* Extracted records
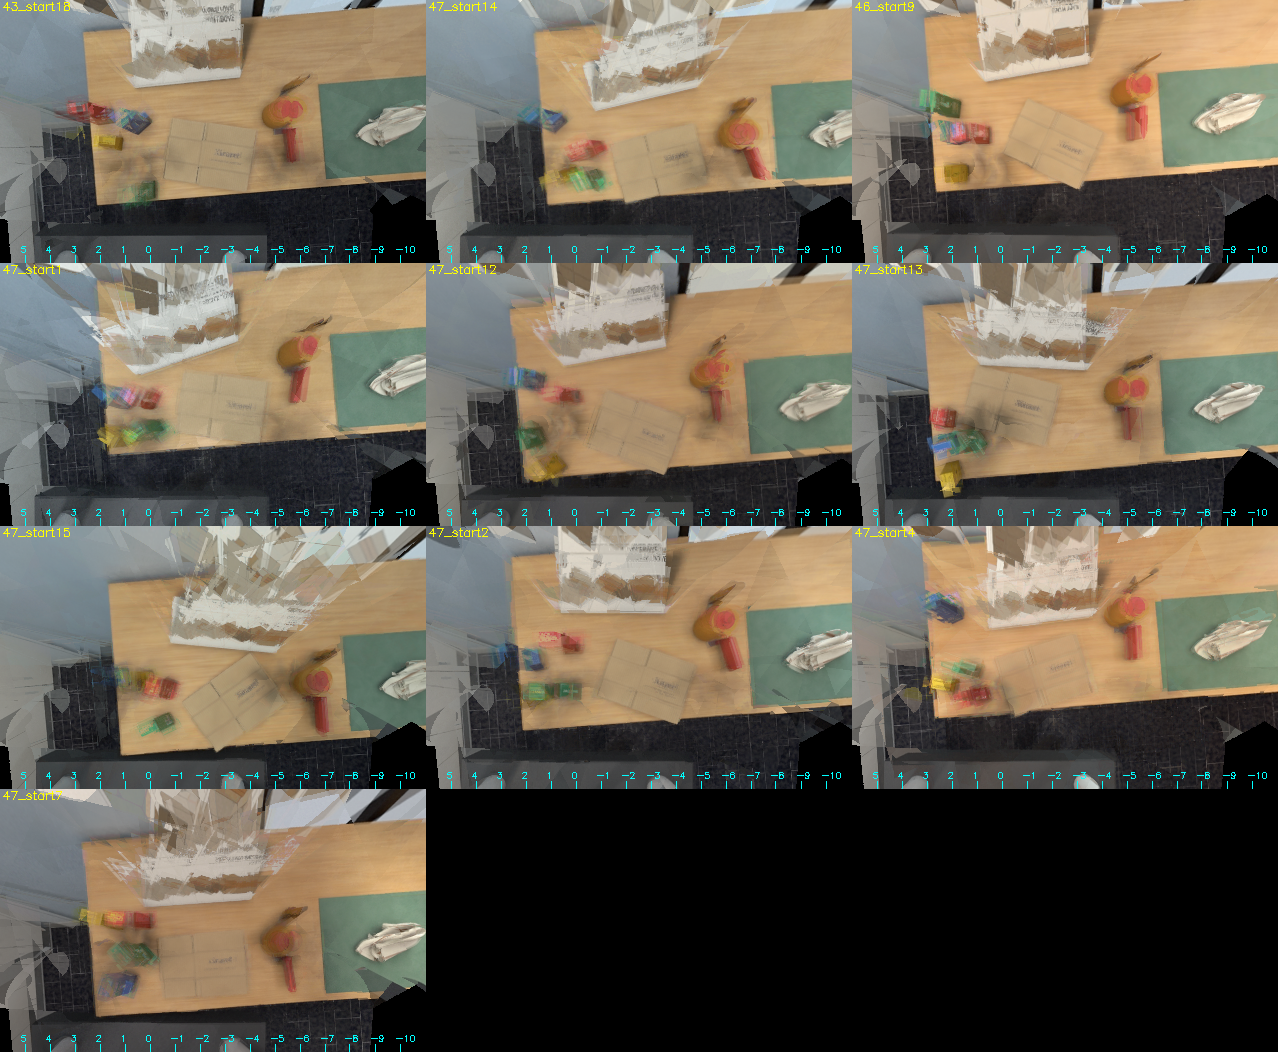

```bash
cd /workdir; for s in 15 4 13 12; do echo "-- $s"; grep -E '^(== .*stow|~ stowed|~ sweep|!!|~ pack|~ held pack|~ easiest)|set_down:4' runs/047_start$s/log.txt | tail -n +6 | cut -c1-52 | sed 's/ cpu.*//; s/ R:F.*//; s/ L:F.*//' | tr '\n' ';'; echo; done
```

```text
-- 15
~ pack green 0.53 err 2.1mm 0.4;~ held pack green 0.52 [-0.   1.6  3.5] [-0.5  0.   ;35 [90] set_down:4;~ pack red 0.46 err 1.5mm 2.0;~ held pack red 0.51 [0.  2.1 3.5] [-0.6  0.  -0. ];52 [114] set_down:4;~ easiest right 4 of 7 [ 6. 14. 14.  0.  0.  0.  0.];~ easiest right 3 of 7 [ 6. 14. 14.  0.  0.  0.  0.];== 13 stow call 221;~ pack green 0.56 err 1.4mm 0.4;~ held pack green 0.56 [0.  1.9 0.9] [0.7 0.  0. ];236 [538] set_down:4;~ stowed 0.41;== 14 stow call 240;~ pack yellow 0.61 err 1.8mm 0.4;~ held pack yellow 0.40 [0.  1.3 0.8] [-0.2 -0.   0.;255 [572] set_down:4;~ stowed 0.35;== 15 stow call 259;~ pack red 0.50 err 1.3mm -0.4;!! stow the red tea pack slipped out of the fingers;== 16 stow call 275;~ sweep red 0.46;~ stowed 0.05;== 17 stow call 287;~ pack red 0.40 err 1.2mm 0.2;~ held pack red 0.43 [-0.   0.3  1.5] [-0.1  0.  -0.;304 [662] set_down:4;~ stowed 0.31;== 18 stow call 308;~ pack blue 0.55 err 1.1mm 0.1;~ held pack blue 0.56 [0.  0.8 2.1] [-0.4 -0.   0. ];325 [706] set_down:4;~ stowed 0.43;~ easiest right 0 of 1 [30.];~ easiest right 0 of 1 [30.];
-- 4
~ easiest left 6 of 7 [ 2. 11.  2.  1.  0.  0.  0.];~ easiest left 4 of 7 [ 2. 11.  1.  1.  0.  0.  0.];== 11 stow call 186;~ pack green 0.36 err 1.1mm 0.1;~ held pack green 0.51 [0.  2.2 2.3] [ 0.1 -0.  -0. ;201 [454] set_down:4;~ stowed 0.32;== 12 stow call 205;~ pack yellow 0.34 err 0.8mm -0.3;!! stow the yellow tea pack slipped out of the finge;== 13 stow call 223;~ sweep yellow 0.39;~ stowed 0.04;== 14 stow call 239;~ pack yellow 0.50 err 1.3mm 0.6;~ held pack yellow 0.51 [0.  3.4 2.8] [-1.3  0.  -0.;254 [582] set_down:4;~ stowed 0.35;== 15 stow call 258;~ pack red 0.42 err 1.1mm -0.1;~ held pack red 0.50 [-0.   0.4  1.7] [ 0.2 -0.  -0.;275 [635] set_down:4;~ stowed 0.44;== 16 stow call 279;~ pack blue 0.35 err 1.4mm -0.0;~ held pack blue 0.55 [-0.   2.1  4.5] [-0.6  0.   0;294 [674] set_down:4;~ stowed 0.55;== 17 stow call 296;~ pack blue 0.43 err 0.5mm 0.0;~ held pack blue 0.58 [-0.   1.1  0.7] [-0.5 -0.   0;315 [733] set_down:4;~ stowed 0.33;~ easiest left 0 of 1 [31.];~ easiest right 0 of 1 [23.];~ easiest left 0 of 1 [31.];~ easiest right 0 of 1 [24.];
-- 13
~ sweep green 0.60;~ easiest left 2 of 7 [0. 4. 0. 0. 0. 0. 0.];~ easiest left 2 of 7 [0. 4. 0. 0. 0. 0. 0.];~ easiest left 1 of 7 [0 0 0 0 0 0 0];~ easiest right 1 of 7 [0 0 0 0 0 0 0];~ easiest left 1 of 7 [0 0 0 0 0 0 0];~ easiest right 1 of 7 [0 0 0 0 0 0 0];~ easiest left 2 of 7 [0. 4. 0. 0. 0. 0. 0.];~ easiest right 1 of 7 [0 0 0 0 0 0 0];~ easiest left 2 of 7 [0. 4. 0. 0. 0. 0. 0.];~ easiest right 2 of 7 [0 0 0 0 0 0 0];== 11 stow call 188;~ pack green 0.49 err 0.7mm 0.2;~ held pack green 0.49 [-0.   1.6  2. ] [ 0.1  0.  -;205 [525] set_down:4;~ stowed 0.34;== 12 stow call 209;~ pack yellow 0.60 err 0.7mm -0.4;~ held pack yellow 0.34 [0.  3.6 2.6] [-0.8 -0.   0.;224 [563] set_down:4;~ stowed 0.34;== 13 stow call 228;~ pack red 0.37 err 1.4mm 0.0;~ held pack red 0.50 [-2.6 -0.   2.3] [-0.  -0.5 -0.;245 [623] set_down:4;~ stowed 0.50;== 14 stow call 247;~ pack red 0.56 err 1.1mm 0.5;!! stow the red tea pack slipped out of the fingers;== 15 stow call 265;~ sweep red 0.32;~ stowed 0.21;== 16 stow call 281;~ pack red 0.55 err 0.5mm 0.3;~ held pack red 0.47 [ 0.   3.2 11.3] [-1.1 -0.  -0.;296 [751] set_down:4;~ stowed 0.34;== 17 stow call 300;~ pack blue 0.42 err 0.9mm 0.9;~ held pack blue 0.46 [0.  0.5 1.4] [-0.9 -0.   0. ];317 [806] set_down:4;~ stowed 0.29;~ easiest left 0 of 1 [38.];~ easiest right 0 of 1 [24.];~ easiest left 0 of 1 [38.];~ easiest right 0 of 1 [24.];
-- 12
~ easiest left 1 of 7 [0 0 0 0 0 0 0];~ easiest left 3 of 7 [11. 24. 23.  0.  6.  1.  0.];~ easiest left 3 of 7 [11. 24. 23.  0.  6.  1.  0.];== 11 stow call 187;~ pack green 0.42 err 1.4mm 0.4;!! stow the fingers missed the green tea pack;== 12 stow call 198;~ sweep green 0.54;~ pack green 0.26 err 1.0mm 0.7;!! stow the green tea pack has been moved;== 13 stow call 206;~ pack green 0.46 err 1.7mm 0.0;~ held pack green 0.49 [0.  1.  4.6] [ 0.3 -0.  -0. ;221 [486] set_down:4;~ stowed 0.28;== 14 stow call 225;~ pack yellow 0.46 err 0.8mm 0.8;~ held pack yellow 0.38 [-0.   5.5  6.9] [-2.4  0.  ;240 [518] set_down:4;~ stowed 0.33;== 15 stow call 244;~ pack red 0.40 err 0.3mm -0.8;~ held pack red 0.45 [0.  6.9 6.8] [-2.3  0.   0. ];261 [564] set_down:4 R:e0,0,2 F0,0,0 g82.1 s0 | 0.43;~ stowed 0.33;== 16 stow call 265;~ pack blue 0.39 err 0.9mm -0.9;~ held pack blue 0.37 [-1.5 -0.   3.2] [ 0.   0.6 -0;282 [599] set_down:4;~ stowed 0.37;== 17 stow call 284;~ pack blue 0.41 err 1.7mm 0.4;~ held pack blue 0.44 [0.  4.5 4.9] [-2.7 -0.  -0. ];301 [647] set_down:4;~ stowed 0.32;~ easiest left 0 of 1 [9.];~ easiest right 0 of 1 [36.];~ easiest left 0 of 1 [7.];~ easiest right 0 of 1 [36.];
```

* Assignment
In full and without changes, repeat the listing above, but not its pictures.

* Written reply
```bash
cd /workdir; for s in 15 4 13 12; do echo "-- $s"; grep -E '^(== .*stow|~ stowed|~ sweep|!!|~ pack|~ held pack|~ easiest)|set_down:4' runs/047_start$s/log.txt | tail -n +6 | cut -c1-52 | sed 's/ cpu.*//; s/ R:F.*//; s/ L:F.*//' | tr '\n' ';'; echo; done
```

```text
-- 15
~ pack green 0.53 err 2.1mm 0.4;~ held pack green 0.52 [-0.   1.6  3.5] [-0.5  0.   ;35 [90] set_down:4;~ pack red 0.46 err 1.5mm 2.0;~ held pack red 0.51 [0.  2.1 3.5] [-0.6  0.  -0. ];52 [114] set_down:4;~ easiest right 4 of 7 [ 6. 14. 14.  0.  0.  0.  0.];~ easiest right 3 of 7 [ 6. 14. 14.  0.  0.  0.  0.];== 13 stow call 221;~ pack green 0.56 err 1.4mm 0.4;~ held pack green 0.56 [0.  1.9 0.9] [0.7 0.  0. ];236 [538] set_down:4;~ stowed 0.41;== 14 stow call 240;~ pack yellow 0.61 err 1.8mm 0.4;~ held pack yellow 0.40 [0.  1.3 0.8] [-0.2 -0.   0.;255 [572] set_down:4;~ stowed 0.35;== 15 stow call 259;~ pack red 0.50 err 1.3mm -0.4;!! stow the red tea pack slipped out of the fingers;== 16 stow call 275;~ sweep red 0.46;~ stowed 0.05;== 17 stow call 287;~ pack red 0.40 err 1.2mm 0.2;~ held pack red 0.43 [-0.   0.3  1.5] [-0.1  0.  -0.;304 [662] set_down:4;~ stowed 0.31;== 18 stow call 308;~ pack blue 0.55 err 1.1mm 0.1;~ held pack blue 0.56 [0.  0.8 2.1] [-0.4 -0.   0. ];325 [706] set_down:4;~ stowed 0.43;~ easiest right 0 of 1 [30.];~ easiest right 0 of 1 [30.];
-- 4
~ easiest left 6 of 7 [ 2. 11.  2.  1.  0.  0.  0.];~ easiest left 4 of 7 [ 2. 11.  1.  1.  0.  0.  0.];== 11 stow call 186;~ pack green 0.36 err 1.1mm 0.1;~ held pack green 0.51 [0.  2.2 2.3] [ 0.1 -0.  -0. ;201 [454] set_down:4;~ stowed 0.32;== 12 stow call 205;~ pack yellow 0.34 err 0.8mm -0.3;!! stow the yellow tea pack slipped out of the finge;== 13 stow call 223;~ sweep yellow 0.39;~ stowed 0.04;== 14 stow call 239;~ pack yellow 0.50 err 1.3mm 0.6;~ held pack yellow 0.51 [0.  3.4 2.8] [-1.3  0.  -0.;254 [582] set_down:4;~ stowed 0.35;== 15 stow call 258;~ pack red 0.42 err 1.1mm -0.1;~ held pack red 0.50 [-0.   0.4  1.7] [ 0.2 -0.  -0.;275 [635] set_down:4;~ stowed 0.44;== 16 stow call 279;~ pack blue 0.35 err 1.4mm -0.0;~ held pack blue 0.55 [-0.   2.1  4.5] [-0.6  0.   0;294 [674] set_down:4;~ stowed 0.55;== 17 stow call 296;~ pack blue 0.43 err 0.5mm 0.0;~ held pack blue 0.58 [-0.   1.1  0.7] [-0.5 -0.   0;315 [733] set_down:4;~ stowed 0.33;~ easiest left 0 of 1 [31.];~ easiest right 0 of 1 [23.];~ easiest left 0 of 1 [31.];~ easiest right 0 of 1 [24.];
-- 13
~ sweep green 0.60;~ easiest left 2 of 7 [0. 4. 0. 0. 0. 0. 0.];~ easiest left 2 of 7 [0. 4. 0. 0. 0. 0. 0.];~ easiest left 1 of 7 [0 0 0 0 0 0 0];~ easiest right 1 of 7 [0 0 0 0 0 0 0];~ easiest left 1 of 7 [0 0 0 0 0 0 0];~ easiest right 1 of 7 [0 0 0 0 0 0 0];~ easiest left 2 of 7 [0. 4. 0. 0. 0. 0. 0.];~ easiest right 1 of 7 [0 0 0 0 0 0 0];~ easiest left 2 of 7 [0. 4. 0. 0. 0. 0. 0.];~ easiest right 2 of 7 [0 0 0 0 0 0 0];== 11 stow call 188;~ pack green 0.49 err 0.7mm 0.2;~ held pack green 0.49 [-0.   1.6  2. ] [ 0.1  0.  -;205 [525] set_down:4;~ stowed 0.34;== 12 stow call 209;~ pack yellow 0.60 err 0.7mm -0.4;~ held pack yellow 0.34 [0.  3.6 2.6] [-0.8 -0.   0.;224 [563] set_down:4;~ stowed 0.34;== 13 stow call 228;~ pack red 0.37 err 1.4mm 0.0;~ held pack red 0.50 [-2.6 -0.   2.3] [-0.  -0.5 -0.;245 [623] set_down:4;~ stowed 0.50;== 14 stow call 247;~ pack red 0.56 err 1.1mm 0.5;!! stow the red tea pack slipped out of the fingers;== 15 stow call 265;~ sweep red 0.32;~ stowed 0.21;== 16 stow call 281;~ pack red 0.55 err 0.5mm 0.3;~ held pack red 0.47 [ 0.   3.2 11.3] [-1.1 -0.  -0.;296 [751] set_down:4;~ stowed 0.34;== 17 stow call 300;~ pack blue 0.42 err 0.9mm 0.9;~ held pack blue 0.46 [0.  0.5 1.4] [-0.9 -0.   0. ];317 [806] set_down:4;~ stowed 0.29;~ easiest left 0 of 1 [38.];~ easiest right 0 of 1 [24.];~ easiest left 0 of 1 [38.];~ easiest right 0 of 1 [24.];
-- 12
~ easiest left 1 of 7 [0 0 0 0 0 0 0];~ easiest left 3 of 7 [11. 24. 23.  0.  6.  1.  0.];~ easiest left 3 of 7 [11. 24. 23.  0.  6.  1.  0.];== 11 stow call 187;~ pack green 0.42 err 1.4mm 0.4;!! stow the fingers missed the green tea pack;== 12 stow call 198;~ sweep green 0.54;~ pack green 0.26 err 1.0mm 0.7;!! stow the green tea pack has been moved;== 13 stow call 206;~ pack green 0.46 err 1.7mm 0.0;~ held pack green 0.49 [0.  1.  4.6] [ 0.3 -0.  -0. ;221 [486] set_down:4;~ stowed 0.28;== 14 stow call 225;~ pack yellow 0.46 err 0.8mm 0.8;~ held pack yellow 0.38 [-0.   5.5  6.9] [-2.4  0.  ;240 [518] set_down:4;~ stowed 0.33;== 15 stow call 244;~ pack red 0.40 err 0.3mm -0.8;~ held pack red 0.45 [0.  6.9 6.8] [-2.3  0.   0. ];261 [564] set_down:4 R:e0,0,2 F0,0,0 g82.1 s0 | 0.43;~ stowed 0.33;== 16 stow call 265;~ pack blue 0.39 err 0.9mm -0.9;~ held pack blue 0.37 [-1.5 -0.   3.2] [ 0.   0.6 -0;282 [599] set_down:4;~ stowed 0.37;== 17 stow call 284;~ pack blue 0.41 err 1.7mm 0.4;~ held pack blue 0.44 [0.  4.5 4.9] [-2.7 -0.  -0. ];301 [647] set_down:4;~ stowed 0.32;~ easiest left 0 of 1 [9.];~ easiest right 0 of 1 [36.];~ easiest left 0 of 1 [7.];~ easiest right 0 of 1 [36.];
```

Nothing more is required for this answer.